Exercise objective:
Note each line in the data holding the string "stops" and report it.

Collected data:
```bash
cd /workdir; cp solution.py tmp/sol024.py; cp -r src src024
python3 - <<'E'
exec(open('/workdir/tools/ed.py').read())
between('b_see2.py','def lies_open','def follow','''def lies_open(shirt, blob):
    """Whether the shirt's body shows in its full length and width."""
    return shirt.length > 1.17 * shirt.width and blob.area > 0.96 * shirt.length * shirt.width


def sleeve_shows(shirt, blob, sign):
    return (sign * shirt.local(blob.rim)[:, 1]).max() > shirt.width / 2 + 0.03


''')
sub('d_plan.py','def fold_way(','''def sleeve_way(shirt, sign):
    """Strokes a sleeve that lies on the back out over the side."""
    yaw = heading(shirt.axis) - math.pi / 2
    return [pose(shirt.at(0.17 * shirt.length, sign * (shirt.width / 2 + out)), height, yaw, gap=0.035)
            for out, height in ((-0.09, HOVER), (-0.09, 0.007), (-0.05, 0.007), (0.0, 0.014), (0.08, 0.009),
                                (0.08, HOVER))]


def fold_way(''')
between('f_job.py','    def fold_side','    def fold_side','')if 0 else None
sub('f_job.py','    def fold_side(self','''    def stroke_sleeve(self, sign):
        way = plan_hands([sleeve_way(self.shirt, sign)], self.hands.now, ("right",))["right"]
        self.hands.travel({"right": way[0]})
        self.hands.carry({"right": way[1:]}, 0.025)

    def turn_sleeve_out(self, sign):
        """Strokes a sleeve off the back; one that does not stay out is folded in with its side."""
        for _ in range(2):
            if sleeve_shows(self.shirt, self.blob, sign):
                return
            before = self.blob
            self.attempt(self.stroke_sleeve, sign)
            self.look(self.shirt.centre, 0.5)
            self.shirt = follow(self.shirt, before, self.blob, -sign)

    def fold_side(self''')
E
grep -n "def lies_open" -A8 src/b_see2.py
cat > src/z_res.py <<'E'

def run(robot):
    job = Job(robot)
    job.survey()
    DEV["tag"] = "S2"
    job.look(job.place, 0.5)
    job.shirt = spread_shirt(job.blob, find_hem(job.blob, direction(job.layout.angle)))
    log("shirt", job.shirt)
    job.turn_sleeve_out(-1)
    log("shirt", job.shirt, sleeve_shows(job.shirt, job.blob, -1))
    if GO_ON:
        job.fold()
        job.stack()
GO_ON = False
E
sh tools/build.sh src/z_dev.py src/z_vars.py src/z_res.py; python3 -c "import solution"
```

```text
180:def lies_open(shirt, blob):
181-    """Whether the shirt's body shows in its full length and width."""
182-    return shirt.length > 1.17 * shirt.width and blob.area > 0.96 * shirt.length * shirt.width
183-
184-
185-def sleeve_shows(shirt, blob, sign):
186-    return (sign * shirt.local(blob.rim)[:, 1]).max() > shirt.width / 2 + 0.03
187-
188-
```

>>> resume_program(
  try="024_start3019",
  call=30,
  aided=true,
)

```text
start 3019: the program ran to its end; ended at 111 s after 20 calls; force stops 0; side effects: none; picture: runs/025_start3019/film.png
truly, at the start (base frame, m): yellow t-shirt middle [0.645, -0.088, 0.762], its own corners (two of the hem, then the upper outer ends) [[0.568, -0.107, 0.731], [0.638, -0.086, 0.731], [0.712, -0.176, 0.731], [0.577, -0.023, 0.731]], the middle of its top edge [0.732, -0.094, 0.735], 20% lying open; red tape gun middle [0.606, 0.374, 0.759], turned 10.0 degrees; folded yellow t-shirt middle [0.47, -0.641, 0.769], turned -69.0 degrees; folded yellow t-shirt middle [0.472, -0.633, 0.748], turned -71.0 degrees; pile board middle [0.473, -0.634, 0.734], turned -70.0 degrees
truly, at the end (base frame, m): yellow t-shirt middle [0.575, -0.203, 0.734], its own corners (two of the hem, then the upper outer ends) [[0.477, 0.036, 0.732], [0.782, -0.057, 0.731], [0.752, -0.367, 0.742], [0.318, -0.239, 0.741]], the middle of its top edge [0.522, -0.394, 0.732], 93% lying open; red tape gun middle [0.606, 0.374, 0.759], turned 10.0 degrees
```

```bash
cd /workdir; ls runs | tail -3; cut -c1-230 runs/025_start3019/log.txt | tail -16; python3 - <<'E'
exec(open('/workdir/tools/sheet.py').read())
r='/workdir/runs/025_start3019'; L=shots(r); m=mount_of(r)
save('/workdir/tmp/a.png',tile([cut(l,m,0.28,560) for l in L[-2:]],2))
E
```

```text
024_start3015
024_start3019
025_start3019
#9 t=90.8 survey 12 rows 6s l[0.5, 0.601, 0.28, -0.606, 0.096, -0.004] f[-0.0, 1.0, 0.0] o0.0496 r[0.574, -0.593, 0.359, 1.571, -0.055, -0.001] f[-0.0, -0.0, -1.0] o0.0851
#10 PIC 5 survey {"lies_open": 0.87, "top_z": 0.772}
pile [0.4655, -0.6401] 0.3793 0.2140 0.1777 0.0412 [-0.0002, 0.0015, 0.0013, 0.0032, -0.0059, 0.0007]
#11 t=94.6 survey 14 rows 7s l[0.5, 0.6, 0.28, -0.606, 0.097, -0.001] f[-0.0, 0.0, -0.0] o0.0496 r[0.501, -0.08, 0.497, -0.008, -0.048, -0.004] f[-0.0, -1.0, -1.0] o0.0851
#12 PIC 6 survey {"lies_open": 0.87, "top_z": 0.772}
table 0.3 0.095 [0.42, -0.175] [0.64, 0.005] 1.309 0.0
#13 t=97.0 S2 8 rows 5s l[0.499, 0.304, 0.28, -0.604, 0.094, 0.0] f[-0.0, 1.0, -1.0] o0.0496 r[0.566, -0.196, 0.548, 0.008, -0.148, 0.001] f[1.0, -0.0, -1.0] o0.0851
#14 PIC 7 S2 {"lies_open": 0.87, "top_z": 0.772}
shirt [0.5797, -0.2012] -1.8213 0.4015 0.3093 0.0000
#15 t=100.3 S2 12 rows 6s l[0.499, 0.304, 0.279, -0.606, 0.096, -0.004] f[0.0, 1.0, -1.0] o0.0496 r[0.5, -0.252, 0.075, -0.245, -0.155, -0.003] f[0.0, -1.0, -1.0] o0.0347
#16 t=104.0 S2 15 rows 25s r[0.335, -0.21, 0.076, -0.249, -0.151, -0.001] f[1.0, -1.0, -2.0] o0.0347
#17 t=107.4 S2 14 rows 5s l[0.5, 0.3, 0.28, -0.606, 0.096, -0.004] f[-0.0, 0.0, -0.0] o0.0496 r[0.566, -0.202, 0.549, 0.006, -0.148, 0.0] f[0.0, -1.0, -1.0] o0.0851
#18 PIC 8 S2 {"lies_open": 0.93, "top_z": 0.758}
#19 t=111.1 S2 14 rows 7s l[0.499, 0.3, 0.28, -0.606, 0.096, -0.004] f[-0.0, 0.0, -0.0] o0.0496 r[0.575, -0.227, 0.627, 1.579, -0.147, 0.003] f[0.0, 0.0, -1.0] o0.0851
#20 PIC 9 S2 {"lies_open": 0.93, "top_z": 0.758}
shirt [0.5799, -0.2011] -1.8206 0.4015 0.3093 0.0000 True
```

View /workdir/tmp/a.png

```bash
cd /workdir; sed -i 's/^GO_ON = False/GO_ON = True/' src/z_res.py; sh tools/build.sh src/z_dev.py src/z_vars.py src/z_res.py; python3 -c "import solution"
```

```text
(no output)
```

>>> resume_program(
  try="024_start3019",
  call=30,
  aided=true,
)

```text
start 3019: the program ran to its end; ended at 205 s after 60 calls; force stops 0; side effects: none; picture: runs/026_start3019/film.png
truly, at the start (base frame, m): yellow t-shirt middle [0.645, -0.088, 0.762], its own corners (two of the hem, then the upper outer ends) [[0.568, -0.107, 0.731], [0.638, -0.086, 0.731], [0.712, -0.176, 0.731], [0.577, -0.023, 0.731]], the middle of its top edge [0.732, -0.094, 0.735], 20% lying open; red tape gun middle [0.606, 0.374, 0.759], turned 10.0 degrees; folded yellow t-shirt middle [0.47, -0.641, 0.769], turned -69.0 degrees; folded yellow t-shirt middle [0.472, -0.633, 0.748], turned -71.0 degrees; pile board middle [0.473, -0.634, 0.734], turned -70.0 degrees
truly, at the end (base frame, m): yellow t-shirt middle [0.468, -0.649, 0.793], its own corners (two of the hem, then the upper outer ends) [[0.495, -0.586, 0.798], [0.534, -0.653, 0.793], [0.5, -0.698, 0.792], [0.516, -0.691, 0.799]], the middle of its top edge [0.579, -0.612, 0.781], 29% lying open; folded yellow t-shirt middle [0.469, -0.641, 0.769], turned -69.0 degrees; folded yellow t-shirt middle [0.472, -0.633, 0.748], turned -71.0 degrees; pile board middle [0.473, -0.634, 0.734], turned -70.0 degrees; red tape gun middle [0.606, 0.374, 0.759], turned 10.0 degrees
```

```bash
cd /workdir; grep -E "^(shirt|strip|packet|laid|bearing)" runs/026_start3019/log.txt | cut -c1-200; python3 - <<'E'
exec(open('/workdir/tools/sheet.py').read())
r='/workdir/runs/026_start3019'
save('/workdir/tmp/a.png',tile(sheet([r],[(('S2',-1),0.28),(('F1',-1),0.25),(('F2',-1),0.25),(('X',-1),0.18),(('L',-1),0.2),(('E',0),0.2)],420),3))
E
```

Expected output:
start 3019: the program ran to its end; ended at 111 s after 20 calls; force stops 0; side effects: none; picture: runs/025_start3019/film.png
start 3019: the program ran to its end; ended at 205 s after 60 calls; force stops 0; side effects: none; picture: runs/026_start3019/film.png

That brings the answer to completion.